Charity Awards 2024

SIG-Equinox

Supporting women with complex needs in Brighton through intensive, trauma-informed services

SIG-Equinox Brighton Women’s Service (BWS) is the only organisation in the Brighton & Hove area providing residential support for women with high, multiple, and complex needs who have experienced homelessness.

SIG EquinoxThe female-only 18-bed accommodation-based project offers a trauma-informed and recovery-focused programme that promotes independence, resilience, and community engagement.

BWS has transformed from a standard women’s hostel service to an innovative psychologically and person-centred space, specialising in non-clinical therapeutic interventions.

These changes came about through comprehensive engagement and careful analysis of all stakeholders’ feedback to ensure the service delivers the best possible support to residents, built on individual need rather than requiring people to fit within a pre-established support framework.

Over time, BWS has learnt that trauma stabilisation is the best therapeutic approach to equip the residents with the tools to manage their trauma in the present so that they can then move past it.

Many of the women supported by the service are seen as a risk in the wider community even though often it was exploitation and other adverse experiences which led them to need support.

In the early stages, BWS’s support programme delved into the reasons why other forms of support have been unsuccessful for the residents and what alternative approaches could be adopted to achieve better results.

It introduced a therapeutic lead to the service and delivered trauma-informed approaches, which is now the foundation of all the support that takes place at BWS.

Since commencing the project in 2018, BWS has supported more than 133 women in their recovery.

Based on its most recent outcomes data for the year to October 2023, 77% of women who are residents in the service reported health improvement on exit; 100% reported increased involvement in the community, local groups, work, and learning; 100% reported a reduction in anti-social behaviour and offending; 72% a reduction in substance use and 80% a reduction in use of unplanned hospital admissions.

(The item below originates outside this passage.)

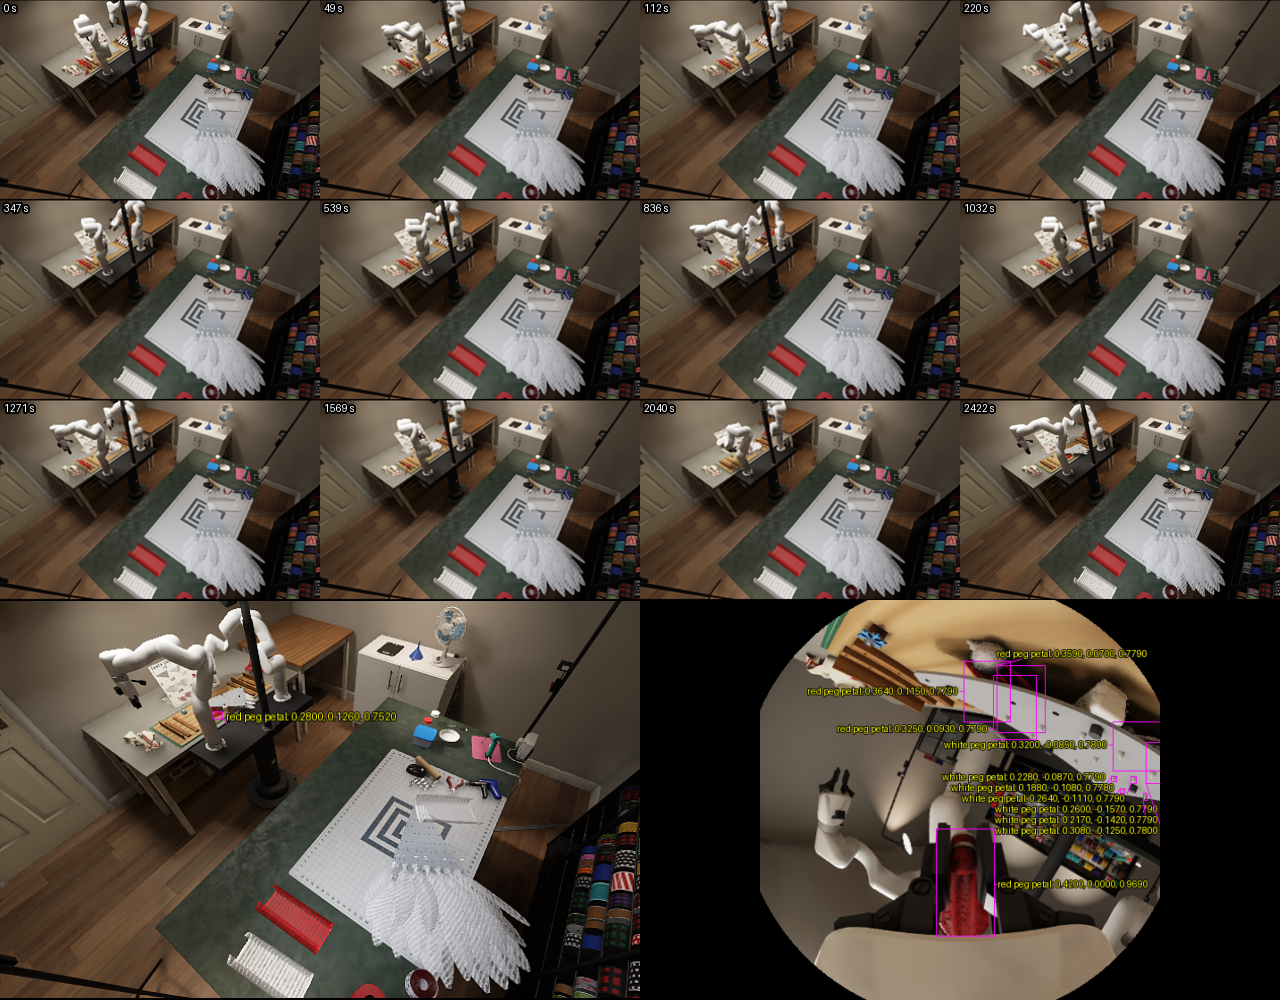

Charity Awards judge Farah Nazeer, CEO at Women’s Aid, said: “The agility and adaptability of this programme is really impressive and could set an important precedent for other services. The value-for-money calculations and comparisons are impressive too.

“The vast majority of refuges and safe spaces will not work with people with this level of trauma that they’re describing, because there’s just not that expertise among their staff. It’s very difficult work, very intense, and few people are willing to do it. So it is actually quite innovative and radical.”